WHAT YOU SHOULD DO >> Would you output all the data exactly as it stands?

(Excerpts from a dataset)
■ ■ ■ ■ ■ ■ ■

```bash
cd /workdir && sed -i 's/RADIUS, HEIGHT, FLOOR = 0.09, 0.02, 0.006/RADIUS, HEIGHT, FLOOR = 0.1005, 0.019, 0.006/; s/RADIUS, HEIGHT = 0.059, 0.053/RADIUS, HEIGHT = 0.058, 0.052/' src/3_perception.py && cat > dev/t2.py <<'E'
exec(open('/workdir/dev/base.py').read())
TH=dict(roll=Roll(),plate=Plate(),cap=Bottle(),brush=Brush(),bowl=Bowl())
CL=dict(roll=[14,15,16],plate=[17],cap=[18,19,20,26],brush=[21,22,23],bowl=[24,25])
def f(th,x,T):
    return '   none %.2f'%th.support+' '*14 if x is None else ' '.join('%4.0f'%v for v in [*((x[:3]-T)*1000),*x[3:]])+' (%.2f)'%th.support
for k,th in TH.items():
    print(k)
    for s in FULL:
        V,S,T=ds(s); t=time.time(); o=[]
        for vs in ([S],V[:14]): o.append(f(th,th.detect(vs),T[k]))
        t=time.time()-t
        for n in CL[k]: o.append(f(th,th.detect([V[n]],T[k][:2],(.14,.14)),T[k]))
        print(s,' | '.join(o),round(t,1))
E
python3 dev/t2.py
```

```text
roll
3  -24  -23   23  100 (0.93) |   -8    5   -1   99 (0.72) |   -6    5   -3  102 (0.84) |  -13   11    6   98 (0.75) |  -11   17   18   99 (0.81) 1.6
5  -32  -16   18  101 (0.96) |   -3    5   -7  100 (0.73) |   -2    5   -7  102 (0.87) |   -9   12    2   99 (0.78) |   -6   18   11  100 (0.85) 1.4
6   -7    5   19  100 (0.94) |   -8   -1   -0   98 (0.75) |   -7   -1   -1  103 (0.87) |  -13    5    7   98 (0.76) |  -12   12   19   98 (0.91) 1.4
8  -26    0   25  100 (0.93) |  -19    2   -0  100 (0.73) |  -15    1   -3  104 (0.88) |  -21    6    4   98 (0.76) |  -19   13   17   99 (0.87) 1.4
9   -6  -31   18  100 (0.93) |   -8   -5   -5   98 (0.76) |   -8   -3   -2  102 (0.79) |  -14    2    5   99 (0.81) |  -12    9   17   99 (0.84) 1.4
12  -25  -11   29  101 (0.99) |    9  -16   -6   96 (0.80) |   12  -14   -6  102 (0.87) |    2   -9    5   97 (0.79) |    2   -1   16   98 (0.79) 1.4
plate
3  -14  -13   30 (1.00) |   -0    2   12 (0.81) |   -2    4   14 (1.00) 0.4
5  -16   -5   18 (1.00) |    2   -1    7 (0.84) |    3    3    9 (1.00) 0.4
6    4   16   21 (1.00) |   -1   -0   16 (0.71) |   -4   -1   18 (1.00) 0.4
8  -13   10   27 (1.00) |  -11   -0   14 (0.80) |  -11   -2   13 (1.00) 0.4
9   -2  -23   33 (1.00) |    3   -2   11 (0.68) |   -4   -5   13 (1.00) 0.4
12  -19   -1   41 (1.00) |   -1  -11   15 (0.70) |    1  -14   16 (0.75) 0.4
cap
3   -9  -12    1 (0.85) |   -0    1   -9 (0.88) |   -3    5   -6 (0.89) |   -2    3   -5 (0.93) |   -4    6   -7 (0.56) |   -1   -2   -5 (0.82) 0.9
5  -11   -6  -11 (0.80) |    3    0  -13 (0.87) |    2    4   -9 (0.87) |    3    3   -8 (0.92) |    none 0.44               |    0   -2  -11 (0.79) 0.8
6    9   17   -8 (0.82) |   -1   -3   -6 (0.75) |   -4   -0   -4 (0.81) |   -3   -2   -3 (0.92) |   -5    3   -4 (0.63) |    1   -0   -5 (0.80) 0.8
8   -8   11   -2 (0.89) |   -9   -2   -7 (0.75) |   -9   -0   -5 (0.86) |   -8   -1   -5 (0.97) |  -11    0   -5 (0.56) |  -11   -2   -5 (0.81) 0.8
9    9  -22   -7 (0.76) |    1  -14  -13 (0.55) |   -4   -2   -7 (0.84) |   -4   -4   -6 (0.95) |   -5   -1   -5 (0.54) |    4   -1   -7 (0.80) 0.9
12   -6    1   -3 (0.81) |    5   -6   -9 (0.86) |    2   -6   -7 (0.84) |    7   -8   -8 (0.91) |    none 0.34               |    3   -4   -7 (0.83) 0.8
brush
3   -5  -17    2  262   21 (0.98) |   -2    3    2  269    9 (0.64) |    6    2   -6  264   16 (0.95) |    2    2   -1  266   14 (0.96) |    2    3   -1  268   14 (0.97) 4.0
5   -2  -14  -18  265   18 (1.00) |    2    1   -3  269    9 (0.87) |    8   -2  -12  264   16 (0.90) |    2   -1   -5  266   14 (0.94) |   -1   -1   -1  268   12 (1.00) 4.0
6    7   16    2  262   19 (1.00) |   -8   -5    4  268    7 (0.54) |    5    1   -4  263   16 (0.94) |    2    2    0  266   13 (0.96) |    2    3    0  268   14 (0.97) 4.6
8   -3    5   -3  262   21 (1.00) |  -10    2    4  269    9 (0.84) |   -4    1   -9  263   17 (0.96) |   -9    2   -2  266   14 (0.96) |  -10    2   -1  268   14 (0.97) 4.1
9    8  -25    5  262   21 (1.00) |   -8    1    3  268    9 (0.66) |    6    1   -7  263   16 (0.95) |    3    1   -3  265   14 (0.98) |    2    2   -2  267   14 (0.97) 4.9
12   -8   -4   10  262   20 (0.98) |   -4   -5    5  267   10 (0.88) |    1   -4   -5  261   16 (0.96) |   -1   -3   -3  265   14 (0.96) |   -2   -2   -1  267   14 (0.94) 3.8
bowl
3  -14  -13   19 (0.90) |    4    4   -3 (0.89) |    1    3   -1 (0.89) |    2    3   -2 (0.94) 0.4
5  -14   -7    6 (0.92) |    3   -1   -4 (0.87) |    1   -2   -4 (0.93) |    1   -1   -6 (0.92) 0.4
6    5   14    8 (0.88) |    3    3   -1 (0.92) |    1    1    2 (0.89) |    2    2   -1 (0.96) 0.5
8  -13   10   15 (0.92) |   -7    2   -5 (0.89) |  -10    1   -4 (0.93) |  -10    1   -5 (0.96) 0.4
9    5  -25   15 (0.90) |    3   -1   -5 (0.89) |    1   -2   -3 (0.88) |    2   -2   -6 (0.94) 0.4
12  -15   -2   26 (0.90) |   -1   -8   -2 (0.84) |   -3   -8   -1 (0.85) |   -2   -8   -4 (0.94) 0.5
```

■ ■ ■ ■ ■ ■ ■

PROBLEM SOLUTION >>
```bash
cd /workdir && sed -i 's/RADIUS, HEIGHT, FLOOR = 0.09, 0.02, 0.006/RADIUS, HEIGHT, FLOOR = 0.1005, 0.019, 0.006/; s/RADIUS, HEIGHT = 0.059, 0.053/RADIUS, HEIGHT = 0.058, 0.052/' src/3_perception.py && cat > dev/t2.py <<'E'
exec(open('/workdir/dev/base.py').read())
TH=dict(roll=Roll(),plate=Plate(),cap=Bottle(),brush=Brush(),bowl=Bowl())
CL=dict(roll=[14,15,16],plate=[17],cap=[18,19,20,26],brush=[21,22,23],bowl=[24,25])
def f(th,x,T):
    return '   none %.2f'%th.support+' '*14 if x is None else ' '.join('%4.0f'%v for v in [*((x[:3]-T)*1000),*x[3:]])+' (%.2f)'%th.support
for k,th in TH.items():
    print(k)
    for s in FULL:
        V,S,T=ds(s); t=time.time(); o=[]
        for vs in ([S],V[:14]): o.append(f(th,th.detect(vs),T[k]))
        t=time.time()-t
        for n in CL[k]: o.append(f(th,th.detect([V[n]],T[k][:2],(.14,.14)),T[k]))
        print(s,' | '.join(o),round(t,1))
E
python3 dev/t2.py
```

```text
roll
3  -24  -23   23  100 (0.93) |   -8    5   -1   99 (0.72) |   -6    5   -3  102 (0.84) |  -13   11    6   98 (0.75) |  -11   17   18   99 (0.81) 1.6
5  -32  -16   18  101 (0.96) |   -3    5   -7  100 (0.73) |   -2    5   -7  102 (0.87) |   -9   12    2   99 (0.78) |   -6   18   11  100 (0.85) 1.4
6   -7    5   19  100 (0.94) |   -8   -1   -0   98 (0.75) |   -7   -1   -1  103 (0.87) |  -13    5    7   98 (0.76) |  -12   12   19   98 (0.91) 1.4
8  -26    0   25  100 (0.93) |  -19    2   -0  100 (0.73) |  -15    1   -3  104 (0.88) |  -21    6    4   98 (0.76) |  -19   13   17   99 (0.87) 1.4
9   -6  -31   18  100 (0.93) |   -8   -5   -5   98 (0.76) |   -8   -3   -2  102 (0.79) |  -14    2    5   99 (0.81) |  -12    9   17   99 (0.84) 1.4
12  -25  -11   29  101 (0.99) |    9  -16   -6   96 (0.80) |   12  -14   -6  102 (0.87) |    2   -9    5   97 (0.79) |    2   -1   16   98 (0.79) 1.4
plate
3  -14  -13   30 (1.00) |   -0    2   12 (0.81) |   -2    4   14 (1.00) 0.4
5  -16   -5   18 (1.00) |    2   -1    7 (0.84) |    3    3    9 (1.00) 0.4
6    4   16   21 (1.00) |   -1   -0   16 (0.71) |   -4   -1   18 (1.00) 0.4
8  -13   10   27 (1.00) |  -11   -0   14 (0.80) |  -11   -2   13 (1.00) 0.4
9   -2  -23   33 (1.00) |    3   -2   11 (0.68) |   -4   -5   13 (1.00) 0.4
12  -19   -1   41 (1.00) |   -1  -11   15 (0.70) |    1  -14   16 (0.75) 0.4
cap
3   -9  -12    1 (0.85) |   -0    1   -9 (0.88) |   -3    5   -6 (0.89) |   -2    3   -5 (0.93) |   -4    6   -7 (0.56) |   -1   -2   -5 (0.82) 0.9
5  -11   -6  -11 (0.80) |    3    0  -13 (0.87) |    2    4   -9 (0.87) |    3    3   -8 (0.92) |    none 0.44               |    0   -2  -11 (0.79) 0.8
6    9   17   -8 (0.82) |   -1   -3   -6 (0.75) |   -4   -0   -4 (0.81) |   -3   -2   -3 (0.92) |   -5    3   -4 (0.63) |    1   -0   -5 (0.80) 0.8
8   -8   11   -2 (0.89) |   -9   -2   -7 (0.75) |   -9   -0   -5 (0.86) |   -8   -1   -5 (0.97) |  -11    0   -5 (0.56) |  -11   -2   -5 (0.81) 0.8
9    9  -22   -7 (0.76) |    1  -14  -13 (0.55) |   -4   -2   -7 (0.84) |   -4   -4   -6 (0.95) |   -5   -1   -5 (0.54) |    4   -1   -7 (0.80) 0.9
12   -6    1   -3 (0.81) |    5   -6   -9 (0.86) |    2   -6   -7 (0.84) |    7   -8   -8 (0.91) |    none 0.34               |    3   -4   -7 (0.83) 0.8
brush
3   -5  -17    2  262   21 (0.98) |   -2    3    2  269    9 (0.64) |    6    2   -6  264   16 (0.95) |    2    2   -1  266   14 (0.96) |    2    3   -1  268   14 (0.97) 4.0
5   -2  -14  -18  265   18 (1.00) |    2    1   -3  269    9 (0.87) |    8   -2  -12  264   16 (0.90) |    2   -1   -5  266   14 (0.94) |   -1   -1   -1  268   12 (1.00) 4.0
6    7   16    2  262   19 (1.00) |   -8   -5    4  268    7 (0.54) |    5    1   -4  263   16 (0.94) |    2    2    0  266   13 (0.96) |    2    3    0  268   14 (0.97) 4.6
8   -3    5   -3  262   21 (1.00) |  -10    2    4  269    9 (0.84) |   -4    1   -9  263   17 (0.96) |   -9    2   -2  266   14 (0.96) |  -10    2   -1  268   14 (0.97) 4.1
9    8  -25    5  262   21 (1.00) |   -8    1    3  268    9 (0.66) |    6    1   -7  263   16 (0.95) |    3    1   -3  265   14 (0.98) |    2    2   -2  267   14 (0.97) 4.9
12   -8   -4   10  262   20 (0.98) |   -4   -5    5  267   10 (0.88) |    1   -4   -5  261   16 (0.96) |   -1   -3   -3  265   14 (0.96) |   -2   -2   -1  267   14 (0.94) 3.8
bowl
3  -14  -13   19 (0.90) |    4    4   -3 (0.89) |    1    3   -1 (0.89) |    2    3   -2 (0.94) 0.4
5  -14   -7    6 (0.92) |    3   -1   -4 (0.87) |    1   -2   -4 (0.93) |    1   -1   -6 (0.92) 0.4
6    5   14    8 (0.88) |    3    3   -1 (0.92) |    1    1    2 (0.89) |    2    2   -1 (0.96) 0.5
8  -13   10   15 (0.92) |   -7    2   -5 (0.89) |  -10    1   -4 (0.93) |  -10    1   -5 (0.96) 0.4
9    5  -25   15 (0.90) |    3   -1   -5 (0.89) |    1   -2   -3 (0.88) |    2   -2   -6 (0.94) 0.4
12  -15   -2   26 (0.90) |   -1   -8   -2 (0.84) |   -3   -8   -1 (0.85) |   -2   -8   -4 (0.94) 0.5
```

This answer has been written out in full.